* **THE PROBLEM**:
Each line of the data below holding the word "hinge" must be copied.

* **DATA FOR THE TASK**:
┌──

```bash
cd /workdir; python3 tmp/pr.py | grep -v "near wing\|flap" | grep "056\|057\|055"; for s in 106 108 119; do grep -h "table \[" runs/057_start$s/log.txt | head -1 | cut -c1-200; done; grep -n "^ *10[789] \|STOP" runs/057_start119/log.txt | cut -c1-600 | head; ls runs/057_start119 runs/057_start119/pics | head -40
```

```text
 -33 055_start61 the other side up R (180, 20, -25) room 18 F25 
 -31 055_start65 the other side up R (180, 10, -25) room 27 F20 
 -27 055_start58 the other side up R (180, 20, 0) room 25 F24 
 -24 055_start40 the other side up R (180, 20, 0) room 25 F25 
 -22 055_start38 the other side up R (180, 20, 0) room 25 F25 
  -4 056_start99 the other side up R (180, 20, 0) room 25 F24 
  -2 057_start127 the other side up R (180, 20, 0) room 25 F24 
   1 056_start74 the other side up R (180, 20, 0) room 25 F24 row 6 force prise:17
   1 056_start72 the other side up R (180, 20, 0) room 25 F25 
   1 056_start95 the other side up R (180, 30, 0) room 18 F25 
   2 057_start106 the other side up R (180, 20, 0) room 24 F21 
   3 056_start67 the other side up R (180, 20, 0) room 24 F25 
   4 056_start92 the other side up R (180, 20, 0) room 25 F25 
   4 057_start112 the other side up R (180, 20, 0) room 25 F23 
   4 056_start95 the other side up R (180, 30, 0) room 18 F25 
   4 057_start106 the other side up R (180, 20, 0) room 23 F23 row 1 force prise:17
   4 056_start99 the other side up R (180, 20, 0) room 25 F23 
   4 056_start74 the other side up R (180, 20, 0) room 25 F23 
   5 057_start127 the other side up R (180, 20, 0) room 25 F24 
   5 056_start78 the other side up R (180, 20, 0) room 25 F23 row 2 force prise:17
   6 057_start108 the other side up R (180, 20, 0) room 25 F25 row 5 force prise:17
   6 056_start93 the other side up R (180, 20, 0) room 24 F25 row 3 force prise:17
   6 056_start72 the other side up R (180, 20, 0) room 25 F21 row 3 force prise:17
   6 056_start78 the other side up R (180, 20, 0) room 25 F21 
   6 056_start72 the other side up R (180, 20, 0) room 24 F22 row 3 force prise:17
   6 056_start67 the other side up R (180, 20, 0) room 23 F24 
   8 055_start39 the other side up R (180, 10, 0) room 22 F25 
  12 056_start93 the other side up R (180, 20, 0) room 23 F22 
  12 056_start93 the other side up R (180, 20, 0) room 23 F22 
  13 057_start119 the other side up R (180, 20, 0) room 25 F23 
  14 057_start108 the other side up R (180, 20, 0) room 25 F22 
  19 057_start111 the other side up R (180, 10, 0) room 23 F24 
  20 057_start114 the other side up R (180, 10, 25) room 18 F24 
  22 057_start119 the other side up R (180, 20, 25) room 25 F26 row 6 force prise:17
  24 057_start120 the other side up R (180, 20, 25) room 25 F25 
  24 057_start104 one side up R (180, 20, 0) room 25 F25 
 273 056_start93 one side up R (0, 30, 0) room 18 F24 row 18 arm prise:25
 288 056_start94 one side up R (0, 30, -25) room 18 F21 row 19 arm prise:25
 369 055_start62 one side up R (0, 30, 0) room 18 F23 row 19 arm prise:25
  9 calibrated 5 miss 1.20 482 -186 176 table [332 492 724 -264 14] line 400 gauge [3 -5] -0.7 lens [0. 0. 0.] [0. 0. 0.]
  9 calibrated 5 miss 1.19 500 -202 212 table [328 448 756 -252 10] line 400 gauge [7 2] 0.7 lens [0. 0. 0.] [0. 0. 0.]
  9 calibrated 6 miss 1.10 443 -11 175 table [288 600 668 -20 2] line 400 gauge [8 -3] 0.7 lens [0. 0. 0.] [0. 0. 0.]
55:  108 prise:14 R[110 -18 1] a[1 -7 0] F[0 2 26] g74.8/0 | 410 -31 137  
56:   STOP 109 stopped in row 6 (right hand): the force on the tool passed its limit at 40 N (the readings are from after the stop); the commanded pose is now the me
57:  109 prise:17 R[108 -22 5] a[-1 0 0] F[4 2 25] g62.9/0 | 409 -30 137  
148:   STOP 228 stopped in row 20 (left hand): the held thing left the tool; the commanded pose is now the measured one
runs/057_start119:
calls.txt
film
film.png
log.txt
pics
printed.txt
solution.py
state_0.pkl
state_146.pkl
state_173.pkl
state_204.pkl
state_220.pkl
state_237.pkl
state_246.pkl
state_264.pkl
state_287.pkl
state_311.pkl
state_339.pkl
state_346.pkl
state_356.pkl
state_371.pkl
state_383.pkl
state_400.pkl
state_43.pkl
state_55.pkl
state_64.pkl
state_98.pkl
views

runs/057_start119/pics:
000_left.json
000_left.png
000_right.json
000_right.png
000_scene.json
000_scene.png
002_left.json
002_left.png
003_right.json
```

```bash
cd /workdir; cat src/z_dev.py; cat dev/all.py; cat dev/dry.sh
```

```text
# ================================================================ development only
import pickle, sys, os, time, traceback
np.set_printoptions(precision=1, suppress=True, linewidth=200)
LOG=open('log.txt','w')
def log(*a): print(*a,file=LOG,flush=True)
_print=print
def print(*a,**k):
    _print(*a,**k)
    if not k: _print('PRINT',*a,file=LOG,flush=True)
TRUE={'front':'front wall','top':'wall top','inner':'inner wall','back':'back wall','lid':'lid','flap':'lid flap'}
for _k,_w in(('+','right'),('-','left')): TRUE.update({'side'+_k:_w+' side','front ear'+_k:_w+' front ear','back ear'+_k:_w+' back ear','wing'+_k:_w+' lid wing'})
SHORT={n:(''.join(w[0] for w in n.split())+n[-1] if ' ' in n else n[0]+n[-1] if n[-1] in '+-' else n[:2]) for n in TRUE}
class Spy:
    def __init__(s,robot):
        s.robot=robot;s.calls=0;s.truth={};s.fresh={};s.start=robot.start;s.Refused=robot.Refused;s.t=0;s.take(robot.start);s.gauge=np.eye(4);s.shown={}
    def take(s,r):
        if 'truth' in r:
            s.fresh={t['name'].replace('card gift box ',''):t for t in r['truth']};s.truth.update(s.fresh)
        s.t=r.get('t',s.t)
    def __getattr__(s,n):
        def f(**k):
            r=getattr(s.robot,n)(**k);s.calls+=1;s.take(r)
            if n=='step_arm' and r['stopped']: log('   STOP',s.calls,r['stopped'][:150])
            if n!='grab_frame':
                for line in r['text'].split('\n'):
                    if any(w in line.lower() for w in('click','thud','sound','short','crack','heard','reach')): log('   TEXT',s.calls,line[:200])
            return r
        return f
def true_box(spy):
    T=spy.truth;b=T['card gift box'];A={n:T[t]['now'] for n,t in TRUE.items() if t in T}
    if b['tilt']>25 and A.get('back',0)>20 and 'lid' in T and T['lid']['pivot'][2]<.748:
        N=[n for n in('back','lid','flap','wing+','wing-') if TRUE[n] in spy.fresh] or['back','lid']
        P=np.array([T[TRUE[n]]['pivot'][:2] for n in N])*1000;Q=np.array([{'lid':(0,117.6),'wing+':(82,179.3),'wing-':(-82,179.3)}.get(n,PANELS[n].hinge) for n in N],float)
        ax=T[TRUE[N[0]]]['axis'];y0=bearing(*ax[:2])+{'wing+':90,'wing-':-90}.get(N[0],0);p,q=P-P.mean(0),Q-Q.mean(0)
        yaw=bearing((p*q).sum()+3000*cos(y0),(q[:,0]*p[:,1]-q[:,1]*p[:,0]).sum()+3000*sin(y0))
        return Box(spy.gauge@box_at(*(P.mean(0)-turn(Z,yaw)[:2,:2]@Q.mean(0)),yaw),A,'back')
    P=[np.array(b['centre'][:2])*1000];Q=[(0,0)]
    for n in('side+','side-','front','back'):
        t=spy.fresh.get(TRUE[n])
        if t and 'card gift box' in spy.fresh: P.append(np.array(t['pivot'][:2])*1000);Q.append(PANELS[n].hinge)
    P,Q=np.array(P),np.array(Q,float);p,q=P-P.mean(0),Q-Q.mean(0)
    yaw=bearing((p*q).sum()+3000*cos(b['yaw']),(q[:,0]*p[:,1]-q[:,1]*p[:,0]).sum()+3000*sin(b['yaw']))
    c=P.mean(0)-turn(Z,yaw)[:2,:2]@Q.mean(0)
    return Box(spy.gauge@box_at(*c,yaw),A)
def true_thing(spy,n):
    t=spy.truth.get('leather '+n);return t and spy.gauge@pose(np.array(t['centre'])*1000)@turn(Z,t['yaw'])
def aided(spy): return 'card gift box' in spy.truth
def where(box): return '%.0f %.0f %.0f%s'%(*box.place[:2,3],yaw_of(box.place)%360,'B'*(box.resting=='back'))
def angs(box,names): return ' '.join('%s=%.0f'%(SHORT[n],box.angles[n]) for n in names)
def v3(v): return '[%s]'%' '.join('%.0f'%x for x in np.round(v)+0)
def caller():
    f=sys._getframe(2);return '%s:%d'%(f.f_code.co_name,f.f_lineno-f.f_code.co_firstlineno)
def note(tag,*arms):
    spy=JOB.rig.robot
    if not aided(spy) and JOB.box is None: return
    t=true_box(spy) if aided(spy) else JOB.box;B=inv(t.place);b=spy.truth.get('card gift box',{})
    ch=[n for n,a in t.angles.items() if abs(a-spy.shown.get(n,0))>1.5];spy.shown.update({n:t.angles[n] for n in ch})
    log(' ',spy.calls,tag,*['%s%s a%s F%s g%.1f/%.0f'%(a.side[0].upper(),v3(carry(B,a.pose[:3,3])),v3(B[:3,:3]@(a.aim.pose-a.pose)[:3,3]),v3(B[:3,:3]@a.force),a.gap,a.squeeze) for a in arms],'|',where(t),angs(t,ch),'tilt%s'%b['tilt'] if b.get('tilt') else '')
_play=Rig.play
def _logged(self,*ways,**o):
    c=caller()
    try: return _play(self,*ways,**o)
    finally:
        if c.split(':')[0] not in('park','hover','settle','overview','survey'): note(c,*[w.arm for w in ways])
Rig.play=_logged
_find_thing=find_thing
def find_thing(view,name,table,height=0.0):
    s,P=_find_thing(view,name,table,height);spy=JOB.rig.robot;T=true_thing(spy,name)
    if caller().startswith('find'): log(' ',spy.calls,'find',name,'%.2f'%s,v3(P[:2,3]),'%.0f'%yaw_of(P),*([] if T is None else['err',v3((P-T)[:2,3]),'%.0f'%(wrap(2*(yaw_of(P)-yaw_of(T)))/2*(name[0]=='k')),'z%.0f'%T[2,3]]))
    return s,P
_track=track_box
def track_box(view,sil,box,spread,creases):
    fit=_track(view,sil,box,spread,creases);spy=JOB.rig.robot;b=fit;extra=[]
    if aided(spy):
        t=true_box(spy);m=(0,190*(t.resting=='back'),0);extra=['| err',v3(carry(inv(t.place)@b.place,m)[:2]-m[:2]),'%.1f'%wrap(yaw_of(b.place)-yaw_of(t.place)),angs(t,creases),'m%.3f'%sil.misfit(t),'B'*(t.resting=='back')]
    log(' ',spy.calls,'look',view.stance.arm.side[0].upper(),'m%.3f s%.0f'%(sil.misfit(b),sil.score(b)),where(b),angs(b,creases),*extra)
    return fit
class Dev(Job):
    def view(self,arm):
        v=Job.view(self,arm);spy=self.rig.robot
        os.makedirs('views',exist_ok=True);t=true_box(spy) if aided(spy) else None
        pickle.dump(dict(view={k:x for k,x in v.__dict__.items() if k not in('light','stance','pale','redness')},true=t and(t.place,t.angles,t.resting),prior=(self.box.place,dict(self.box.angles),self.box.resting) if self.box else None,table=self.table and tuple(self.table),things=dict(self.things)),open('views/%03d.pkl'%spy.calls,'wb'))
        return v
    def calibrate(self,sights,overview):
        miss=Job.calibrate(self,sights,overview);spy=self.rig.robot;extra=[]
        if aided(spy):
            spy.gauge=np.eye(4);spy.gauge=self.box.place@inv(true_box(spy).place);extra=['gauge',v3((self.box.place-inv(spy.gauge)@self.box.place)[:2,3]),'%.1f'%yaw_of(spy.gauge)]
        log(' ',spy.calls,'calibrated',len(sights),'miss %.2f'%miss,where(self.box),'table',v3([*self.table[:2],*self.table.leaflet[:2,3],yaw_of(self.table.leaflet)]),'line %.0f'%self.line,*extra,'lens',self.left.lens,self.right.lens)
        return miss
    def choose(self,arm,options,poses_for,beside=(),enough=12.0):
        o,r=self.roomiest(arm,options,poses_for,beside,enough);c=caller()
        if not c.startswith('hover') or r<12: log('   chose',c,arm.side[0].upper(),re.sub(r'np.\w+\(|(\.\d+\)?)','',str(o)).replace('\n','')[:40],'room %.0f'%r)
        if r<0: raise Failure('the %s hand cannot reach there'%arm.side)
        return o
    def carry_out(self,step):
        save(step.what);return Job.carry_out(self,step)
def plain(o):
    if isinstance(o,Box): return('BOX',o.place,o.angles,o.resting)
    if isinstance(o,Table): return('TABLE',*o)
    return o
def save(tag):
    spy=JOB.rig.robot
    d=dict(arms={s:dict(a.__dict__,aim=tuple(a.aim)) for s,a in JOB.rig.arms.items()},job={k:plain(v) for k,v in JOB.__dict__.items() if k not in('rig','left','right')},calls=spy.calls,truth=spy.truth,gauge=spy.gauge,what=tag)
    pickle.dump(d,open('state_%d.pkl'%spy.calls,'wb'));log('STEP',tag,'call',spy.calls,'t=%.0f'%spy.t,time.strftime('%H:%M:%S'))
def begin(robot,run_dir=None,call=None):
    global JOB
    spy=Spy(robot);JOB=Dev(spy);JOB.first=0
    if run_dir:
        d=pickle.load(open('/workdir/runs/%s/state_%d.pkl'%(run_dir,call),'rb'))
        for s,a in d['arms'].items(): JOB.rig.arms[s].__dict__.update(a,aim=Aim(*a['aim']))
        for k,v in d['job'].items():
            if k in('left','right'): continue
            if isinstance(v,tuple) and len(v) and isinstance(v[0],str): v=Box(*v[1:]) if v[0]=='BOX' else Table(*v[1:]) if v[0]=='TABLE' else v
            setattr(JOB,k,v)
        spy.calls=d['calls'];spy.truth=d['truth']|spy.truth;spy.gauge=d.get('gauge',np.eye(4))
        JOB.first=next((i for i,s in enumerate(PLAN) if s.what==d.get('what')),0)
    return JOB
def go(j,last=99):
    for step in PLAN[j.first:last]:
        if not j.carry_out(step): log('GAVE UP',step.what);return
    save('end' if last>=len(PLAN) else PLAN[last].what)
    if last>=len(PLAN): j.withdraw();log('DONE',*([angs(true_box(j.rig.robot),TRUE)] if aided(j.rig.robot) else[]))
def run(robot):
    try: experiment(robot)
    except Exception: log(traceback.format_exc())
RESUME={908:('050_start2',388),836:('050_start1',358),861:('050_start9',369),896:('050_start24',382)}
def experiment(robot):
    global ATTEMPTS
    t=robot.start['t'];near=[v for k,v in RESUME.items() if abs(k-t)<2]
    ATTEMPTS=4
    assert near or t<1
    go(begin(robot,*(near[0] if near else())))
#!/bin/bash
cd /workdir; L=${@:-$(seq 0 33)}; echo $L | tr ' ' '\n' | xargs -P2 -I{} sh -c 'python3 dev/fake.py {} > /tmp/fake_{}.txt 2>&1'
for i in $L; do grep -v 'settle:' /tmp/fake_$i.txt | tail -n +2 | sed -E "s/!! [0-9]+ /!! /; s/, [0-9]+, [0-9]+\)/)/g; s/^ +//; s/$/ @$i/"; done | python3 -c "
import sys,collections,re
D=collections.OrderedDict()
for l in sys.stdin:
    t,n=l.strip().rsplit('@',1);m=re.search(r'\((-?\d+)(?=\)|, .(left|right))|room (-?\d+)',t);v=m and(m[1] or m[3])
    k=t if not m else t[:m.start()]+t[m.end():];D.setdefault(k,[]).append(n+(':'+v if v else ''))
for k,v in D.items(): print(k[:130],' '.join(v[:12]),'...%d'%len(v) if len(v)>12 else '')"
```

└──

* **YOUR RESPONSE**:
        P=np.array([T[TRUE[n]]['pivot'][:2] for n in N])*1000;Q=np.array([{'lid':(0,117.6),'wing+':(82,179.3),'wing-':(-82,179.3)}.get(n,PANELS[n].hinge) for n in N],float)
        if t and 'card gift box' in spy.fresh: P.append(np.array(t['pivot'][:2])*1000);Q.append(PANELS[n].hinge)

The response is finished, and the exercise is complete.